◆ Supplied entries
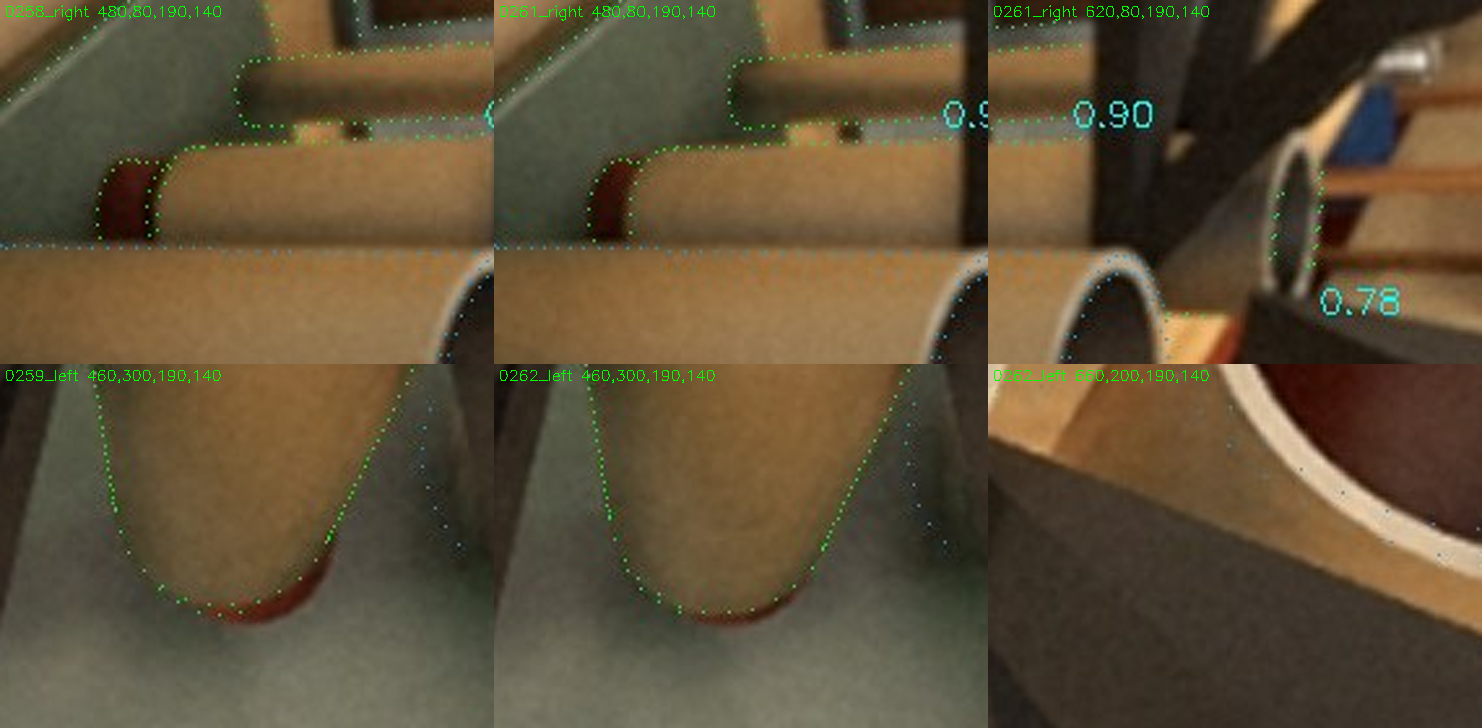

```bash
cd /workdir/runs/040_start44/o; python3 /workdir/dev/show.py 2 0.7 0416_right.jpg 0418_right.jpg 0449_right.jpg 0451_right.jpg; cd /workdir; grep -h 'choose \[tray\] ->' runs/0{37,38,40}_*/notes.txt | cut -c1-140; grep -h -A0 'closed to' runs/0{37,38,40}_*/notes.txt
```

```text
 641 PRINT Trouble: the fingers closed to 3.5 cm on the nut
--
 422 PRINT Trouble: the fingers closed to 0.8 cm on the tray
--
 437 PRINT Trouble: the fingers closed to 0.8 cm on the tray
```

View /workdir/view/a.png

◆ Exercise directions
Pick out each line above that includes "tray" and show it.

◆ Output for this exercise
cd /workdir/runs/040_start44/o; python3 /workdir/dev/show.py 2 0.7 0416_right.jpg 0418_right.jpg 0449_right.jpg 0451_right.jpg; cd /workdir; grep -h 'choose \[tray\] ->' runs/0{37,38,40}_*/notes.txt | cut -c1-140; grep -h -A0 'closed to' runs/0{37,38,40}_*/notes.txt
 422 PRINT Trouble: the fingers closed to 0.8 cm on the tray
 437 PRINT Trouble: the fingers closed to 0.8 cm on the tray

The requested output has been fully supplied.